La construcción de la Gran Presa trajo consigo que la parte norte de Nubia perdiese su antiguo carácter y belleza. Pero cuando todas las tareas de salvamento se concluyeron, la mayor parte de sus templos quedaron preservados para siempre. El precio humano pagado para ello, como fue el desplazamiento masivo de población nubia, aún no se ha ponderado suficientemente.
 El Templo de Debod sumergido en 1960
Todos ellos salvo tres, Gerf Hussein, capillas de Kasr Ibrim y el templo de Abu Oda, de los que sólo se movieron algunos elementos, fueron finalmente desmantelados y trasladados a otro lugar.
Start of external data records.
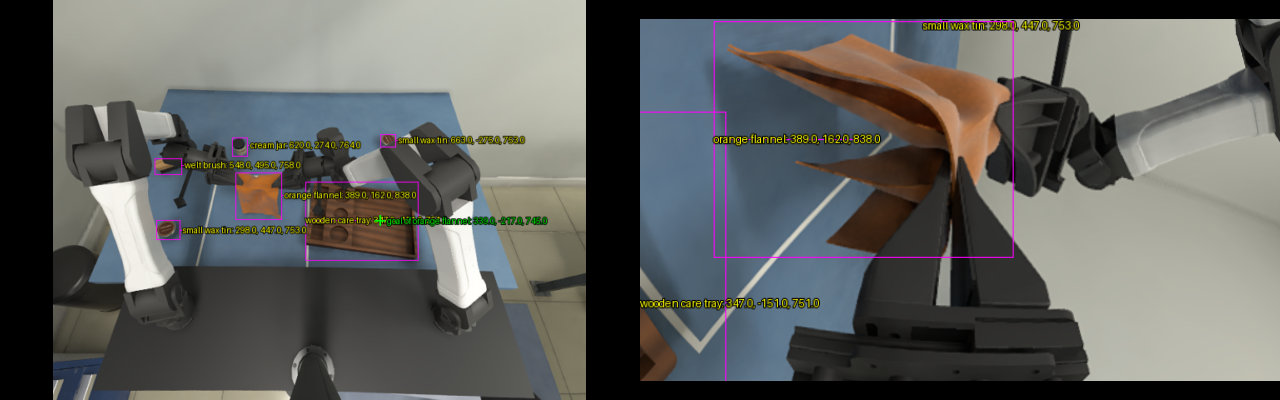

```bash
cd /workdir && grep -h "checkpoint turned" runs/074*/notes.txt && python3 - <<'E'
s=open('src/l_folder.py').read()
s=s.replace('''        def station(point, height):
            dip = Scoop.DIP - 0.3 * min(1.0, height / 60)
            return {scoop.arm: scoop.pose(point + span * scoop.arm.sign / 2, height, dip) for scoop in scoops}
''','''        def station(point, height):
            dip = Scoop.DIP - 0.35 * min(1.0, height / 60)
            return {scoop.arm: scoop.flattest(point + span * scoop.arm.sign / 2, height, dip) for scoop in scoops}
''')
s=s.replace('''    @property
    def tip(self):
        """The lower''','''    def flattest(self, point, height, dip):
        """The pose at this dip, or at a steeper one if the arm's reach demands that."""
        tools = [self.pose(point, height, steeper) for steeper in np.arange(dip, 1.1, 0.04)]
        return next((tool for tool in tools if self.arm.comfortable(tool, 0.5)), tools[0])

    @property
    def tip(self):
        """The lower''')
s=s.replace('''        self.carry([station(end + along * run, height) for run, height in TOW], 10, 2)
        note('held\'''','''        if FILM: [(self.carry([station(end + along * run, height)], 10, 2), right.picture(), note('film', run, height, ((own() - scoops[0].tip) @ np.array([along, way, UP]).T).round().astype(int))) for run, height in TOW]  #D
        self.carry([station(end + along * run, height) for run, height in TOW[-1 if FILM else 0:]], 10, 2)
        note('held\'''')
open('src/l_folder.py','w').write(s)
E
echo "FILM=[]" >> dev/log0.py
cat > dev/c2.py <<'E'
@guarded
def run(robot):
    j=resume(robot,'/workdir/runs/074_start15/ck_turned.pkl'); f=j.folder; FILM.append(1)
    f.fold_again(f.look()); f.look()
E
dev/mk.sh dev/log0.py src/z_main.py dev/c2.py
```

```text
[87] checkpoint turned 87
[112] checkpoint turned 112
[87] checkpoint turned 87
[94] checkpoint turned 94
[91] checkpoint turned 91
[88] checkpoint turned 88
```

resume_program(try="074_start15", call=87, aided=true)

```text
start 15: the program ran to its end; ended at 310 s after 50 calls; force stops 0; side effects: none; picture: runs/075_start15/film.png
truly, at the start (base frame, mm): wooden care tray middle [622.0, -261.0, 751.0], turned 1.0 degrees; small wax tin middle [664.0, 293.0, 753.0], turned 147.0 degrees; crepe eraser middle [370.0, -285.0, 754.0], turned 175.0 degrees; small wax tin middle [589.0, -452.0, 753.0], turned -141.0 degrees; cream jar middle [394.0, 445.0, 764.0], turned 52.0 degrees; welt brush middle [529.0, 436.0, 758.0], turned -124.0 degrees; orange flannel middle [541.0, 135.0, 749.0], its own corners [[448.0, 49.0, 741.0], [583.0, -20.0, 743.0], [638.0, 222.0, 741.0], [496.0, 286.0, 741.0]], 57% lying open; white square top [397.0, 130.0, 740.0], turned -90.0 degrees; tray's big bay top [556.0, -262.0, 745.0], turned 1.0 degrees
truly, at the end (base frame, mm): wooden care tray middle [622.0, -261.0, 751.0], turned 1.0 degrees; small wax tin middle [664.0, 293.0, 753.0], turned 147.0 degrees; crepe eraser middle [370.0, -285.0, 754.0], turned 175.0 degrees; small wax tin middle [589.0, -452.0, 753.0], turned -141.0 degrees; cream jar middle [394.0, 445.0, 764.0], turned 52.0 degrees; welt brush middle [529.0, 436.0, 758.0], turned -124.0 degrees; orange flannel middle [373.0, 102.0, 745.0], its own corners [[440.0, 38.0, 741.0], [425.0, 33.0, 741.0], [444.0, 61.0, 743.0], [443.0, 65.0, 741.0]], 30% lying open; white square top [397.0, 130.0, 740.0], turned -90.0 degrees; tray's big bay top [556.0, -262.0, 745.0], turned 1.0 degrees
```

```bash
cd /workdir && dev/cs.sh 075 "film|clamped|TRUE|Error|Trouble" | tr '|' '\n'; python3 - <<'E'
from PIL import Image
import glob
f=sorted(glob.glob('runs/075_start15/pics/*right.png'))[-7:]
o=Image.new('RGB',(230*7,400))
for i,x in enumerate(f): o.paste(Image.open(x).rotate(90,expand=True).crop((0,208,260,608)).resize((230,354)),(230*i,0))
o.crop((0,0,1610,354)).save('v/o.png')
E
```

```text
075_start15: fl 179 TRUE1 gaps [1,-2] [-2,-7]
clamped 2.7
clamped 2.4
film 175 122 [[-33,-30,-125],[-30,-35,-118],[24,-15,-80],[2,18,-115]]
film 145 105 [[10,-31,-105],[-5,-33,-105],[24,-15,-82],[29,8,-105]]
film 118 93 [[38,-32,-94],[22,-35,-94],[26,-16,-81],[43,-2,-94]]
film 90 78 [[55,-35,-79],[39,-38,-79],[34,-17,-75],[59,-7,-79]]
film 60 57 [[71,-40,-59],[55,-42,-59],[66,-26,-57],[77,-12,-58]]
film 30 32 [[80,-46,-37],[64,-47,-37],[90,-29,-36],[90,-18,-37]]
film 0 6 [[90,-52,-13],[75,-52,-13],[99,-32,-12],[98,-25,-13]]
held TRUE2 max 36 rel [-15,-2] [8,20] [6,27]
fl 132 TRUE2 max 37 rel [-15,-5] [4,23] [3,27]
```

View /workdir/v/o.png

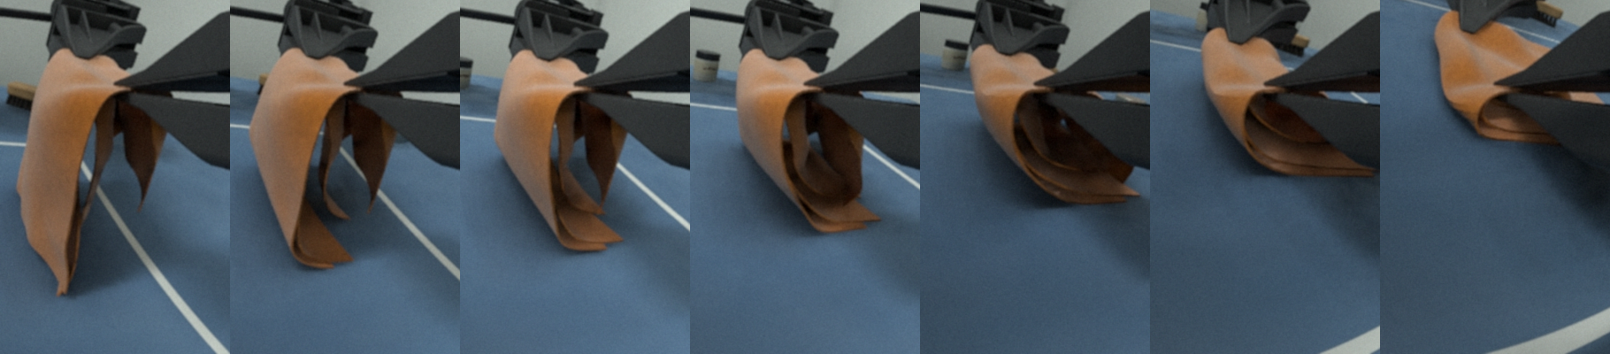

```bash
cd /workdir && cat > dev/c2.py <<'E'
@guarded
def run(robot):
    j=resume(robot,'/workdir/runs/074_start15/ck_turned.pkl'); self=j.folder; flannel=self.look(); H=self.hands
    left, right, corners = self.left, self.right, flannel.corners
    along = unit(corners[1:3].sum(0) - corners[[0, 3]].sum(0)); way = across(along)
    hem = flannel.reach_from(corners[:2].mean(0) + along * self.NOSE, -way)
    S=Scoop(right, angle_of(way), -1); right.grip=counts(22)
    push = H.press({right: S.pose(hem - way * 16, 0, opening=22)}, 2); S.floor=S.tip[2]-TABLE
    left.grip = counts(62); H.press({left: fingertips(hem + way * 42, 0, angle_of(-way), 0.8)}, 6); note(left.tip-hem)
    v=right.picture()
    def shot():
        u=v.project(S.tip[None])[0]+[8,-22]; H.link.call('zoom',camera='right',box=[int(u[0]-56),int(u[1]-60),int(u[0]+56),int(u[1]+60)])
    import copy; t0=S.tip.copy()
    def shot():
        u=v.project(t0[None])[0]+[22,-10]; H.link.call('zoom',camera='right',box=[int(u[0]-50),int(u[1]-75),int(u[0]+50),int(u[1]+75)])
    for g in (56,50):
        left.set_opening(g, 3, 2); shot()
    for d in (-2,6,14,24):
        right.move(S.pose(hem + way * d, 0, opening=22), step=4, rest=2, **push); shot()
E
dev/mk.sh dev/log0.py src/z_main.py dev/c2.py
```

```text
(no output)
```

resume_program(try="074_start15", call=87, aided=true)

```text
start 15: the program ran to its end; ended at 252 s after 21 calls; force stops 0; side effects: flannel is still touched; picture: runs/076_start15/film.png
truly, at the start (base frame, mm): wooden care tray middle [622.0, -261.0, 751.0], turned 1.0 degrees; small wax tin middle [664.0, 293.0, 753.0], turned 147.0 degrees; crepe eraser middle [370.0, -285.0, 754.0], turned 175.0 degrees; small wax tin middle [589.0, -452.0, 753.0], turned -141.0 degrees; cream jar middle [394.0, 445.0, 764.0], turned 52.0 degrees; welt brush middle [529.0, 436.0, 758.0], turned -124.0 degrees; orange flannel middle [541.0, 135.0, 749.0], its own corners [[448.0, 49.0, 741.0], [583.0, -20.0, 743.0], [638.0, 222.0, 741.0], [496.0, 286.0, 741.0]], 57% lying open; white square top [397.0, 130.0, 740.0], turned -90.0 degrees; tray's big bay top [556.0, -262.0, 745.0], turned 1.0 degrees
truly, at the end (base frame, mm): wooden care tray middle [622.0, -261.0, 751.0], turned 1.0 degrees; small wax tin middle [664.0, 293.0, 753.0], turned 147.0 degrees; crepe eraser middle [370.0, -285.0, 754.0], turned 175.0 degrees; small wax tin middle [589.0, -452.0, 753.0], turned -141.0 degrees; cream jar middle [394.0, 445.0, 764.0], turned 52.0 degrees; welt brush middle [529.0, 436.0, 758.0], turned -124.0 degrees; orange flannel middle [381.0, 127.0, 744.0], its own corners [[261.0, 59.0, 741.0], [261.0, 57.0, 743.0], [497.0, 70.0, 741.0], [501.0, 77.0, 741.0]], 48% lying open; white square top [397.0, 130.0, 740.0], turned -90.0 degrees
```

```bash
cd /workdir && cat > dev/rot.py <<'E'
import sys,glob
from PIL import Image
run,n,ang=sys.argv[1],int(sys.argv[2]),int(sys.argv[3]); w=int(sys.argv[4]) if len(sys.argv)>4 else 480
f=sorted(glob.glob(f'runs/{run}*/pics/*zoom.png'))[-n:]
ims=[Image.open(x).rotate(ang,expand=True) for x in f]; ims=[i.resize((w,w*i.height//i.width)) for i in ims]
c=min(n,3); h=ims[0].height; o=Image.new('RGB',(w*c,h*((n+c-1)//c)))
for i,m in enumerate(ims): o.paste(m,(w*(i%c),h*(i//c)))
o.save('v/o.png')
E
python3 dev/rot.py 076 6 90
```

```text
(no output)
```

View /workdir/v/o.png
Unos, en Egipto, como los templos de la isla de Filé a la isla de Agilkia; los templos de Beit el Wali y Kalabsha y el Kiosko de Kertassi, cerca de la Gran Presa; los templos de Dakka, Maharraka y Uadi es Sebúa, cerca del lugar de Uadi es Sebúa; los templos de Amada y de Derr, cerca del lugar de Amada; los templos de Abu Simbel, en el mismo lugar donde estaban, pero 60 metros más arriba. Y otros en Sudán: los templos de Aksha, Buhen, Semna este y Semna oeste, en los jardines del Museo de Jartum.
Asimismo, Egipto entregó cuatro de los cinco templos seleccionados para dicho salvamento: Taffa a Holanda, Dendur a los Estados Unidos, Ellesiya a Italia y el Templo de Debod a España.
Por otra parte Alemania recibió la entrega del pórtico ptolemaico del templo de Kalabsha, por las labores de desmantelamiento, transporte y reconstrucción realizadas, que actualmente se encuentra en el Museo Egipcio de Berlín.